Fissarla più che altro con le immagini, ché Genova io credo non la puoi raccontare, ma solo navigarla a vista, da dentro: farti ingoiare: dal Porto Antico fino a su su su, fino a sotto quel piccolo gazebo dietro il museo d’arte orientale, o fino al terrazzino quadrato in cima a Palazzo Rosso – meglio se al tramonto, meglio se non te l’aspetti come io non me l’aspettavo e allora ti squarci in brandelli e finisce che dici e scrivi ai quattro venti No ma guarda che Genova è la città più bella del mondo, ce ne ho le prove e una di queste eccomi sono io stranamente ancora viva.
Genova insomma sa dirsi da sé, e io allora stavolta non dico, ma faccio dire, anche perché non ho parole mie, ultimamente, e oggi meno che mai.
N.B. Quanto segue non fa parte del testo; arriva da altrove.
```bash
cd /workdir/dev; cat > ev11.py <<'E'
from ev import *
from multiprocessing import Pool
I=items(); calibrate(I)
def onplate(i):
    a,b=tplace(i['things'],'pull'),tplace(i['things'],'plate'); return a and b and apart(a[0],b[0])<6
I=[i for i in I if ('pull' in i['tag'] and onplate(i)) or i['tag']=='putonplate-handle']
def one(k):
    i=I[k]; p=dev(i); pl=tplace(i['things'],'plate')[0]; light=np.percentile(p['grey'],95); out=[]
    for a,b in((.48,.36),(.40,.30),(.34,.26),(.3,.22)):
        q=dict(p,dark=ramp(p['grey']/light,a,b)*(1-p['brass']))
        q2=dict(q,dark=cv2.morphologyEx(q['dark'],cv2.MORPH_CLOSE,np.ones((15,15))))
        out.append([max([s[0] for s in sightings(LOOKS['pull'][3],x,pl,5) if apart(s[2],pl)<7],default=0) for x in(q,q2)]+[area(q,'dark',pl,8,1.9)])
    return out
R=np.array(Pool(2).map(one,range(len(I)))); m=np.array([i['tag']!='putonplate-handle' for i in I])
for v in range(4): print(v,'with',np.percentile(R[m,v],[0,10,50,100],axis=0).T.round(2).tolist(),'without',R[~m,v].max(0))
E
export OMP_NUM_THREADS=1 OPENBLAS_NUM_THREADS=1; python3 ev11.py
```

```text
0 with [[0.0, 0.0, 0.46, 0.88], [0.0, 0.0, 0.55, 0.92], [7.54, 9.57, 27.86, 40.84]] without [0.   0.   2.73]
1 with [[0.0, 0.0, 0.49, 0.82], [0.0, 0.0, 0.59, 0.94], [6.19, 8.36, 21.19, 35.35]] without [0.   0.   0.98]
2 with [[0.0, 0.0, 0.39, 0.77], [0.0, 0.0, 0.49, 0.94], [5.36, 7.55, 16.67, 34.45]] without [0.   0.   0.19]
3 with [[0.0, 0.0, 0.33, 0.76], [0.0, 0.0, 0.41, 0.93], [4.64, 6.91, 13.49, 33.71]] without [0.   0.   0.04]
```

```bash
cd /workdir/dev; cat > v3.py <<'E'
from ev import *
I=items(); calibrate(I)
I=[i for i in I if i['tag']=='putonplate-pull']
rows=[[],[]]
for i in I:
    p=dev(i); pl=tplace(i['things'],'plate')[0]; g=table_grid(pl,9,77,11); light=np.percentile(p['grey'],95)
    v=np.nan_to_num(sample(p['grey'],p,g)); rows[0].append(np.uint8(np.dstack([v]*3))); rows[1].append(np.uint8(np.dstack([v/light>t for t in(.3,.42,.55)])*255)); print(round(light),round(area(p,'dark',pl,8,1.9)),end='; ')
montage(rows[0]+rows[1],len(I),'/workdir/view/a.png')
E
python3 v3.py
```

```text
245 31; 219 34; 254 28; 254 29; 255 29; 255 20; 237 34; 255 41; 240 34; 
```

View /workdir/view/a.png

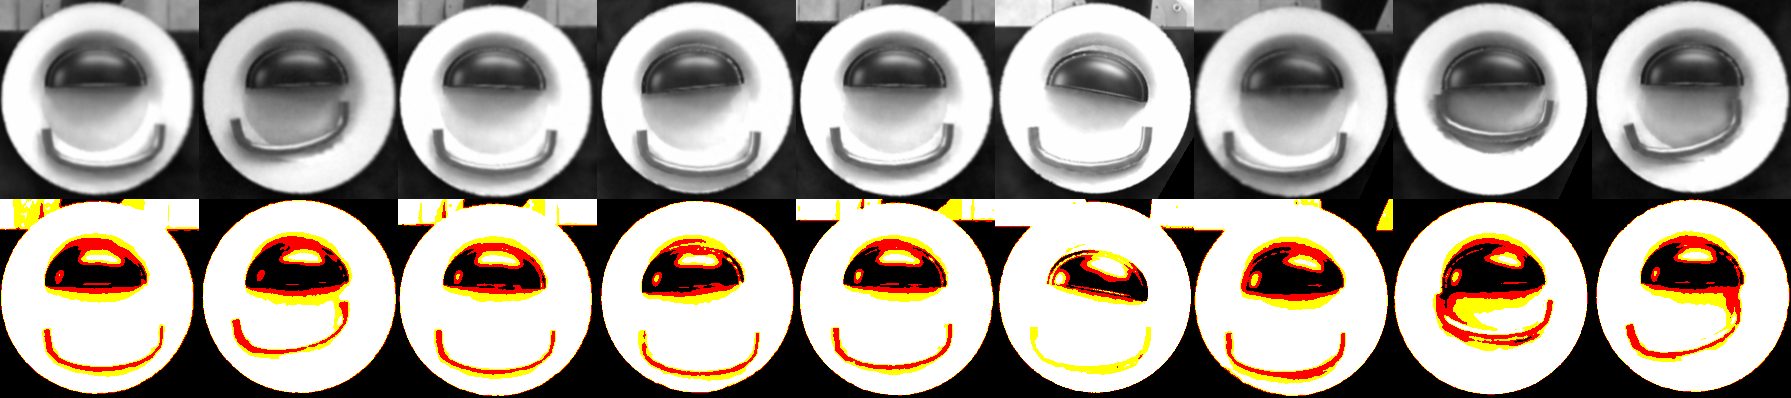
Torneranno? Chissà. Per il momento auguriamoci di no, perché sarebbe come esibire piaghe fresche e altri orrori e io lo so che non si fa.
E quindi intanto chiamo a raccolta tre poeti dietro cui urlare senza che mi sentiate, e uno in particolare lo nomino cicerone con la sua Litanìa fatta a pezzetti, e la città spezzettata anche lei, soprattutto, con tutta questa mia gratitudine per essermisi infilata dentro come ago o lingua d’acqua, come mano che afferra, tira, dissangua e libera; nonostante me.
Torneremo a parlare di tè, spero, prima o poi. Intanto questo è, perché altro non è dato.

~

«Soltanto questo crescere
indifferente allo sguardo e pieno
di ciò che ha visto
era possibile: se ci sono
due barche
non contava il loro punto d’incontro, ma la bellezza
del cammino dentro l’acqua: solo così,
solo adesso, non spiegare.
Ed è atroce
ma bisogna dire di no alla sua fonte che
piange e non capisce, e ama
come per millenni si è amato, promettendo
in una terrazza buia, accarezzandosi
tra le foglie minacciose.»

(Milo De Angelis, Somiglianze, in Poesie)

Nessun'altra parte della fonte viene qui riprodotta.